Clouds of blossoms appear everywhere you look. The park received its first cherry trees, called sakura in Japan, as a gift in 1927.

Branch Brook is an urban park. Roads cut through it, creating an interesting counterpoint between the natural, graceful trees and the hard-edged automotive energy. Reminds me of Central Park in Manhattan, probably because the hills and dales and automotive conduits were designed by Olmsted Brothers, the successors to Frederick Law Olmsted, the genius behind Central Park’s greenscapes.

Picnics under every tree. The Japanese call the practice of imbibing under a blooming sakura hanam, and the tradition goes back centuries, to the Heian period (794–1185).

Part of the modern tradition, posing for pictures.

Quilts of dandelions dot the lawns.

If you look closely, what I consider perhaps the cherry tree’s best feature: Its lenticel-scored bark. That’s how it breathes.

Cherry trees are not universally cherished.

I knew that protesters had chained themselves to cherry trees in a park on the lower east side, on Manhattan’s East River, so I went to have a look. NYC is shoring up the edge of the island to make it more flood-resistant, to the tune of $1.4 billion, and the sakuras, among others, would have to go. This conflict has to do with what needs to be taken away to achieve the city’s goal. Protesters are having none of it.

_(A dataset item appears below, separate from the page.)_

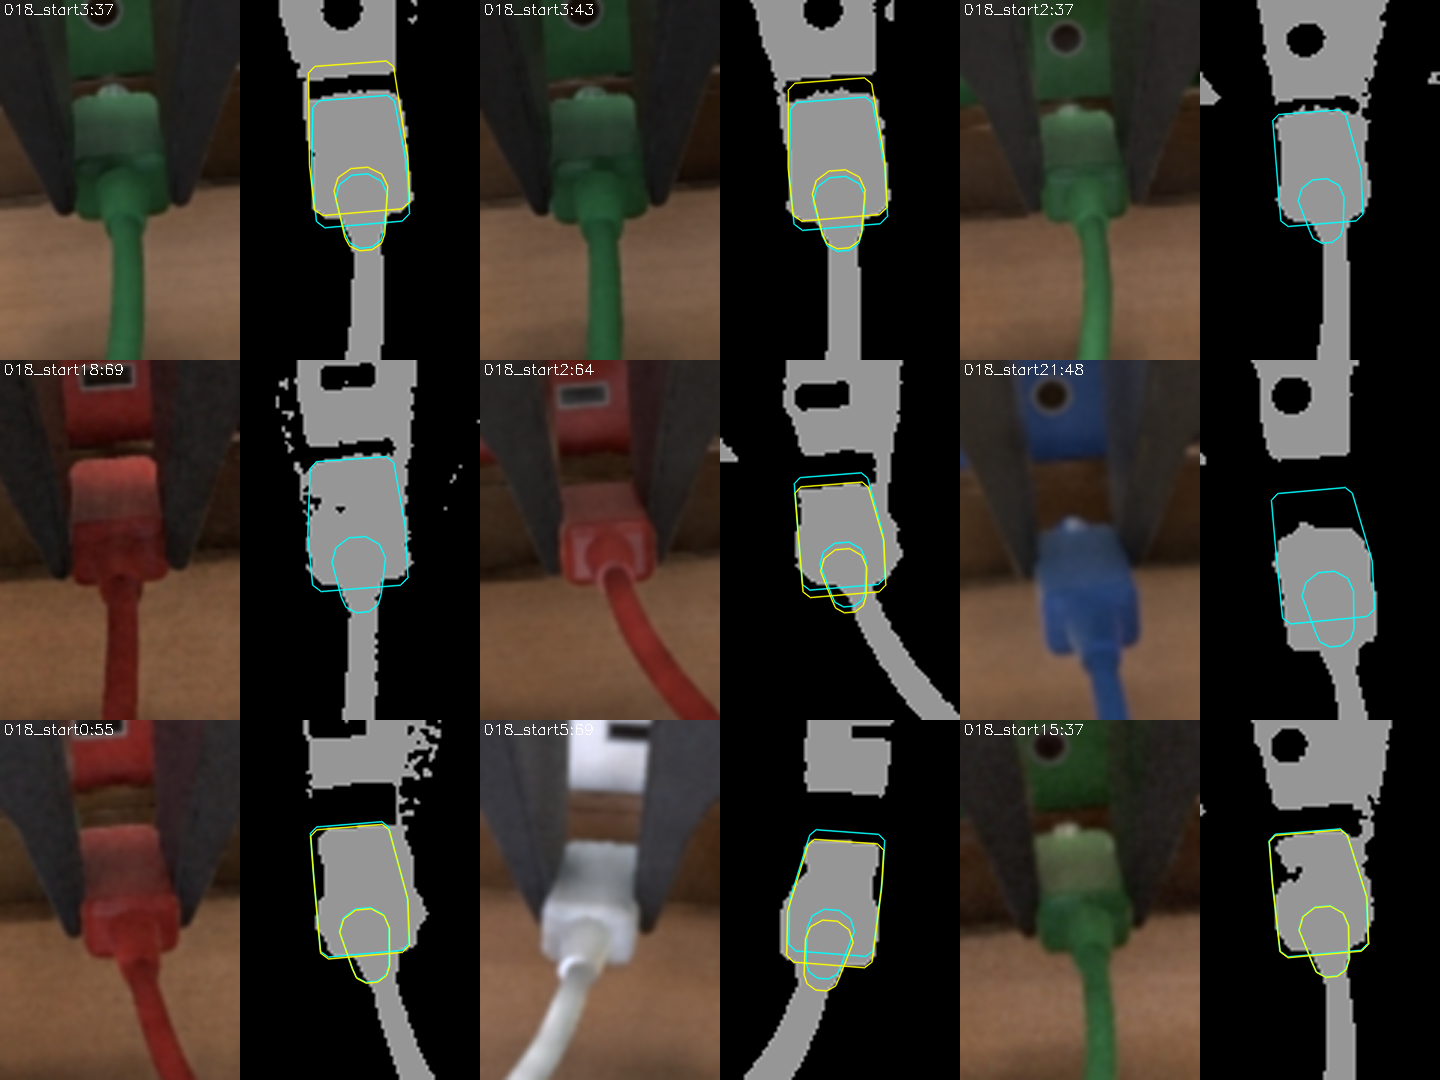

Taking the footbridge over the FDR to Corlears Hook Park,  I saw the classic sneakers hung over a wire –a practice whose meaning has been disputed. Gang activity, loss of virginity, mere hijinks?

In this case, it did not indicate anything positive. Everything had been bulldozed, everything was gone.

Early Saturday morning, a pair of protesters were charged with criminal trespass and obstructing governmental administration. The city plans to cut down 1,000 trees for the project. The irony of cutting down trees to fight climate change was not lost on protesters. It’s a tough call, certainly.

Back home, my own personal tree, the weeping sakura, though small, stood tall.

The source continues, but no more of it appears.